Sei cresciuto come vice parroco all’ombra di sacerdoti di grande esperienza come don Renzo Nencioni e poi don Armando Zappolini. Adesso sarai da solo a guidare due parrocchie. Quali sentimenti vivi rispetto a questa novità?
«Che dirti? Con don Renzo abbiamo lavorato insieme tanti anni, abbiamo sognato insieme. Insieme abbiamo programmato tutto ciò che riguardava la vita di una comunità parrocchiale. Con lui mi sono cadute tutte le teorie studiate nelle lunghe lezioni universitarie e mi sono trovato fuori dalla ‘sacrestia’ in mezzo alla gente. È don Renzo che mi ha fatto capire che il posto giusto del prete è in mezzo al suo popolo. Da buon maestro mi ha sempre affidato tanta parte della pastorale parrocchiale proprio per farmi crescere. Per questo non finirò mai di ringraziarlo. È come se mi avesse accompagnato fin sulla soglia della realtà per poi dirmi: “Ora tocca a te. Vola!”. Quest’ultimo anno poi che ho trascorso con don Armando l’ho vissuto con gioia, anche perché ho sentito che mi ha voluto bene come un fratello. Anche da lui ho imparato tanto. Pensando a Palaia e Partino, posso dirti fin d’ora che cercherò di corrispondere col massimo impegno alla fiducia che il vescovo Andrea ha riposto in me affidandomi queste comunità. Faremo insieme passi importanti verso una Chiesa viva e in uscita. La parrocchia è il popolo di Dio che tutti accoglie perché la vita di tutti divenga un gioioso cammino insieme».

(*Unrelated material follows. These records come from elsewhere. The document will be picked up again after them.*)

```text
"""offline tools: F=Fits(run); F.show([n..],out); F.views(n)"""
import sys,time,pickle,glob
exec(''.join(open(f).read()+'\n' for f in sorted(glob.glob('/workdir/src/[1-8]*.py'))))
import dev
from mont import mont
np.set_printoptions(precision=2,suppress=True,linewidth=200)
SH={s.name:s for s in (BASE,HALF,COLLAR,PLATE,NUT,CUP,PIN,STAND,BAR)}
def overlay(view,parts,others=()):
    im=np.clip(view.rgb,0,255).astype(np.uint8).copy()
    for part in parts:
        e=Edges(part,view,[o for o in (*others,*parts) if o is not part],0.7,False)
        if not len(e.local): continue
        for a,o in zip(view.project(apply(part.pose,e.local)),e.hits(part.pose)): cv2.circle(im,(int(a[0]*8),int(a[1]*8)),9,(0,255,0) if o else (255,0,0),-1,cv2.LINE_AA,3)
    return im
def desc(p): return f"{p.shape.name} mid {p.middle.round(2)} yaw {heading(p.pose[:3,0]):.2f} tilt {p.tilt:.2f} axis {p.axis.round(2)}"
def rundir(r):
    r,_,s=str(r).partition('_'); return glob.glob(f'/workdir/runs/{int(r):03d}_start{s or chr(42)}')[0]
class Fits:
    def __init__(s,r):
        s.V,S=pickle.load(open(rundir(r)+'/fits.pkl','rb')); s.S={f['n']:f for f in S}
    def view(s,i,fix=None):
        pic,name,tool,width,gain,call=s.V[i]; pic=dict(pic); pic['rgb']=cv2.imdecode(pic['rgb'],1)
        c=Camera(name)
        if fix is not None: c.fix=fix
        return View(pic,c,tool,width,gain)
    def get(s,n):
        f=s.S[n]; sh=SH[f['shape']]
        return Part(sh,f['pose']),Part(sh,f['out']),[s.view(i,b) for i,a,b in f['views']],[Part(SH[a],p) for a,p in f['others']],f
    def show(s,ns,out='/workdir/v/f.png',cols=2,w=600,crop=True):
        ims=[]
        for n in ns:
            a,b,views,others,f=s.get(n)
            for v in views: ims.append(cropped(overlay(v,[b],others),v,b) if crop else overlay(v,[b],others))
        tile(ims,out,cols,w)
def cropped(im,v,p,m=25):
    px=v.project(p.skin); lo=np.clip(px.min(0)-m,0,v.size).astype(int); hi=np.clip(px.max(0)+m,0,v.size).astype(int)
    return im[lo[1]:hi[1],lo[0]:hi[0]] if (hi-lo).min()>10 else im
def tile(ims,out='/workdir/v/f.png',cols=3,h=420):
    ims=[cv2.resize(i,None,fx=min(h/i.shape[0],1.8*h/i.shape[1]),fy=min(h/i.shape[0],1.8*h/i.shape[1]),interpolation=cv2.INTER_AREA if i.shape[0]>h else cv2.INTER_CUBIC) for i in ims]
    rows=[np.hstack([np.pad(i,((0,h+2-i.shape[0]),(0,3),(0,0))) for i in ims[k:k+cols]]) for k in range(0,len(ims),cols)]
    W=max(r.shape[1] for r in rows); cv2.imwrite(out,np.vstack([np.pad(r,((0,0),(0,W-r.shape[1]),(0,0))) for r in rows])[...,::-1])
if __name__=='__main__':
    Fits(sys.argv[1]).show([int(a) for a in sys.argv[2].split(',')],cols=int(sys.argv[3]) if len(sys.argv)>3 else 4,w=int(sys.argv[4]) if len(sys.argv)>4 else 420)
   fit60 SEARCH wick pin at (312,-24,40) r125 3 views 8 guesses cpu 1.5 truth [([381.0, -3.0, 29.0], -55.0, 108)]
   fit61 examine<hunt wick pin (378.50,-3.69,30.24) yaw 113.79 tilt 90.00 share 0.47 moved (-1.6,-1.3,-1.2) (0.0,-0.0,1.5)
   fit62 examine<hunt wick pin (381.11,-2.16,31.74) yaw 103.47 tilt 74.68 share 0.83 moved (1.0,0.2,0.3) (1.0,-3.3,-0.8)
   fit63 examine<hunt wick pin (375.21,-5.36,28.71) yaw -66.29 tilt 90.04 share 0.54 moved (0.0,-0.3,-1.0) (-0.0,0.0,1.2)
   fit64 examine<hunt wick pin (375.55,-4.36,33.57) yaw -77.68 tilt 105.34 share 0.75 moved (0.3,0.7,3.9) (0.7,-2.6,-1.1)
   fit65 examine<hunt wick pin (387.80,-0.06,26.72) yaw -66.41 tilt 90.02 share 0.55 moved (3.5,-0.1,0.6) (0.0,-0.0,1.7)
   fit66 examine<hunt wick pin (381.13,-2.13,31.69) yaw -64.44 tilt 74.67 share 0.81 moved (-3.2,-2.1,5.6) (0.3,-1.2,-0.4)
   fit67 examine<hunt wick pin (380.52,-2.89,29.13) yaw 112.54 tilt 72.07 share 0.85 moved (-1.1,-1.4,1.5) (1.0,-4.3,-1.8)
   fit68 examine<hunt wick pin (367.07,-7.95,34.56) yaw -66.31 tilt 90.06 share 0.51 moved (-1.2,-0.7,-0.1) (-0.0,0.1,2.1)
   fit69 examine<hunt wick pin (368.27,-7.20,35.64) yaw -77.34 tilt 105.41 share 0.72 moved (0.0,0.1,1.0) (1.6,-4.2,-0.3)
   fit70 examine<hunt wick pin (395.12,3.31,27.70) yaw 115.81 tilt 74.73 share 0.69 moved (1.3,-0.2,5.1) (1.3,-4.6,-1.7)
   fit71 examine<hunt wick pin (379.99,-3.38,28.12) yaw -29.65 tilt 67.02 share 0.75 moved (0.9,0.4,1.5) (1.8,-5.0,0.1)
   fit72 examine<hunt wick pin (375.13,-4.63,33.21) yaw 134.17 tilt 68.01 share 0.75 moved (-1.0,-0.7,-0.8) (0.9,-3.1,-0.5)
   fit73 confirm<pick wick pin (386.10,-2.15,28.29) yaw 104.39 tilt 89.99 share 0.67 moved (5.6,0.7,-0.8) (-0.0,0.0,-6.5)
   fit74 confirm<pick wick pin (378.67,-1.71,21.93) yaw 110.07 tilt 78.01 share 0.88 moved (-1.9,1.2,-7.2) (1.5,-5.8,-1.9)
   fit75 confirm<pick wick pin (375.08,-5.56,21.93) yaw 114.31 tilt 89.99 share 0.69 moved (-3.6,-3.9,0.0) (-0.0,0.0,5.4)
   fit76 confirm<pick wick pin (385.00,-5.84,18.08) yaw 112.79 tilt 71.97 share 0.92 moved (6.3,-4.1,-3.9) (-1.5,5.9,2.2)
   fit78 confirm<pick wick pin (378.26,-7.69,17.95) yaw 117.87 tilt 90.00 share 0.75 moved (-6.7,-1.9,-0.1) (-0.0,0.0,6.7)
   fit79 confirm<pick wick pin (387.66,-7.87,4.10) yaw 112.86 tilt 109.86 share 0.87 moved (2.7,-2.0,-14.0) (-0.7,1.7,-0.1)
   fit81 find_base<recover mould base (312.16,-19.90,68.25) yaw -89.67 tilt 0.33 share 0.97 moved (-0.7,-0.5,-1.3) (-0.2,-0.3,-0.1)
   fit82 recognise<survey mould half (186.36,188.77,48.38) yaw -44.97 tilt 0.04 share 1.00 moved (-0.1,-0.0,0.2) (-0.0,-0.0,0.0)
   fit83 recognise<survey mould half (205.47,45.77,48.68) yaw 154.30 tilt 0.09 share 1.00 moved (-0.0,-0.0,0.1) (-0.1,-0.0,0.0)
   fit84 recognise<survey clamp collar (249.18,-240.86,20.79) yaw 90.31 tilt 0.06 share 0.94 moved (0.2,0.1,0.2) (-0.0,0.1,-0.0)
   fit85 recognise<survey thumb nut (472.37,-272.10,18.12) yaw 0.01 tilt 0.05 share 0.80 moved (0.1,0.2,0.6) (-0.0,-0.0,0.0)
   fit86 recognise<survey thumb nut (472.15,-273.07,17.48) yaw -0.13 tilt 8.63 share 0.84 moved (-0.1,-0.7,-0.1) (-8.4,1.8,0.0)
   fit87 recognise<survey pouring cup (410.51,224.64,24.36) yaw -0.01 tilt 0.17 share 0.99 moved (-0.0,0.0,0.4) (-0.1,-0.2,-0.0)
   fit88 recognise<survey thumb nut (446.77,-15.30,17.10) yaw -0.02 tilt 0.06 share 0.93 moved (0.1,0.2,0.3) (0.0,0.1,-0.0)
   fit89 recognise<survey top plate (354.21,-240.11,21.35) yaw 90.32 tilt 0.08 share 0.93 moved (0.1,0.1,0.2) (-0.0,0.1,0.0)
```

Quasi dieci anni come vicario parrocchiale a Ponsacco, e precedentemente a Roma… Anni in cui hai visto crescere diverse generazioni di giovani. Esiste una ricetta per appassionare le nuove generazioni all’eterna giovinezza del Vangelo?
«Non ho ricette preconfezionate. L’importante è cercare spazi, luoghi e opportunità per stare insieme e insieme proporre iniziative che possano cambiare questo nostro mondo. I giovani sono capaci di pensare in grande la loro e altrui vita».
Conosci già le tue nuove parrocchie? Quali sono le sfide che ti aspettano?
«Le comunità che mi accolgono sono molto antiche e portano sulle spalle secoli di storia e di fede. Per quanto ho potuto parzialmente conoscere, oltre a gustare i bei posti per la natura e i paesaggi tipici della Toscana, ho constatato che sono popolazioni semplici e accoglienti, che ti fanno sentire a casa. Spero proprio per questo che la mia permanenza tra loro si traduca in una fruttuosa attività pastorale. Le sfide le scopriremo insieme».
C’è qualcosa che vuoi dire ai tuoi nuovi parrocchiani?
«Fin da ora li ringrazio, sicuro che mi accoglieranno con affetto e con la comprensione necessaria per uno che viene da lontano. Vi assicuro che è piena la mia gioia al pensiero di camminare insieme a voi nel nome del Signore. Vorrei che facessimo nostra l’enciclica di papa Francesco “Fratelli tutti”, per favorire la fraternità e l’amicizia sociale. E non vedo l’ora di incontrarvi e di conoscervi tutti».